34. Schedule your creative projects when you are at your best.
35. Create a vision board that depicts the life and work you are building.
36. Choose a vision for your business that is so big you have to rely on a Higher Power to bring it to life.
37. Notice when you are bitching at yourself and gently stop.
38. Paint a chair, a wall, a table.
39. Keep track of everything you spend for a month so you can invest in the things that bring you joy and stop investing in those that don’t.
40. Go on a time diet. For one week don’t complain about time, how fast it passes, how much there is, how you spend it.
41. Polish your desk.
42. Empty the recycling and dust bins.
43. Raise your prices at least 10%.
44. Stop and do all of your billing now.
45. Keep track of when bills are due so you never have to worry about whether or not you are paying them on time.
46. Figure out how to filter your emails so that only the most important land in your inbox.
47. Unsubscribe from 90% of the email lists you are on. (Um, I hope you will stay on this one.)
48. Stop comparing yourself to others for 24 hours.
49. Wear something you love to work.
50. Keep a photo of you as a shining child on your desk.

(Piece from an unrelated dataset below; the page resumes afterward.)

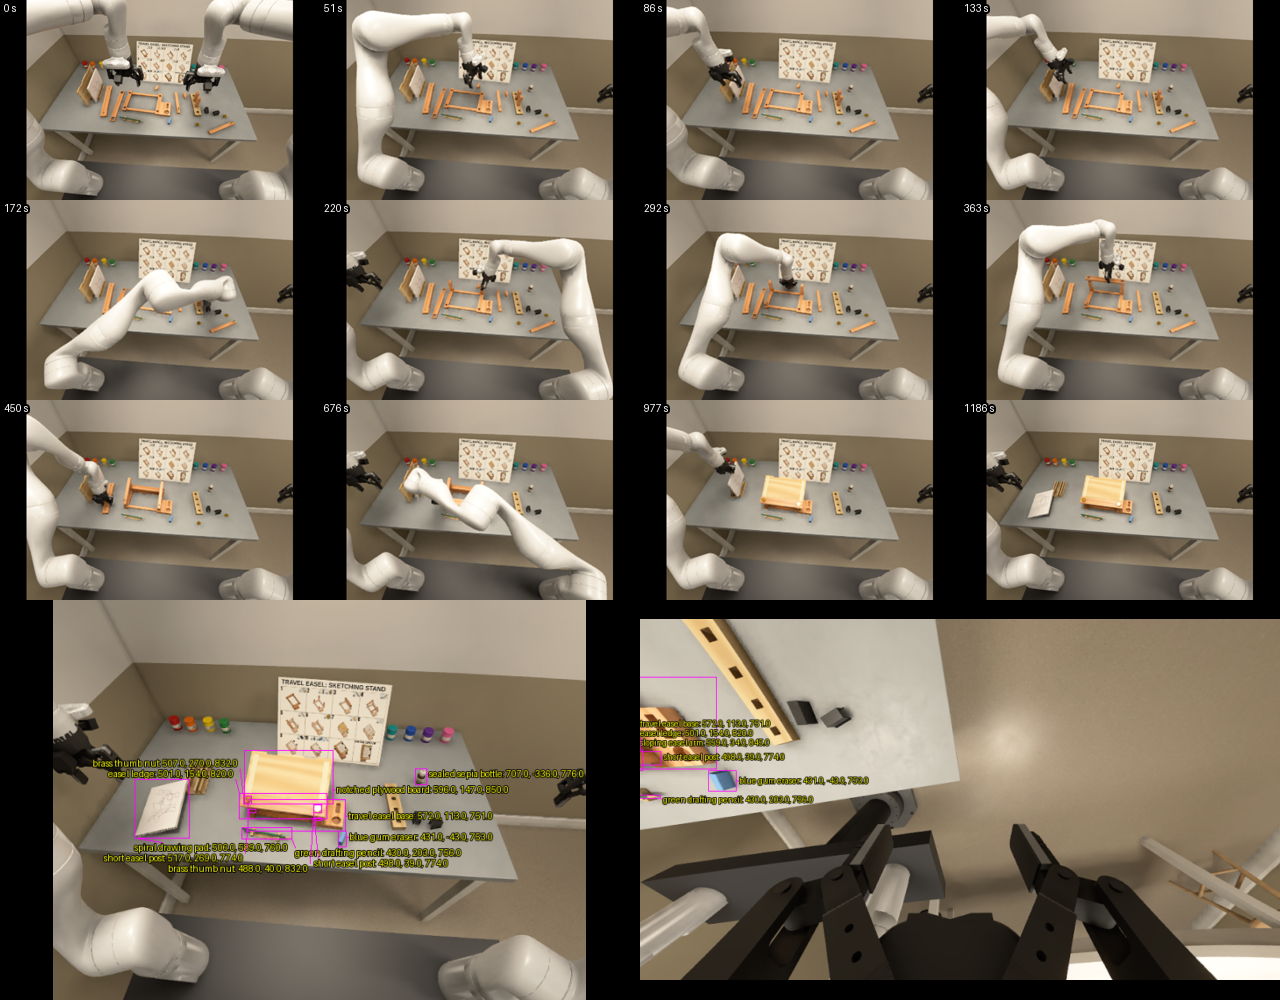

Beauty is not just lovely, it’s practical.

In “A Chorus of Stones,” Susan Griffin writes: “What always seems miraculous is when aesthetic necessities yield an insight which otherwise I would have missed.”

Who knows what insights you might have into your life and work as you beautify your business?

NOTE: My friend Philippa Rowlands is doing deep work around beauty and business. One day soon she’ll have a Web site, which I shall be sure to share with you.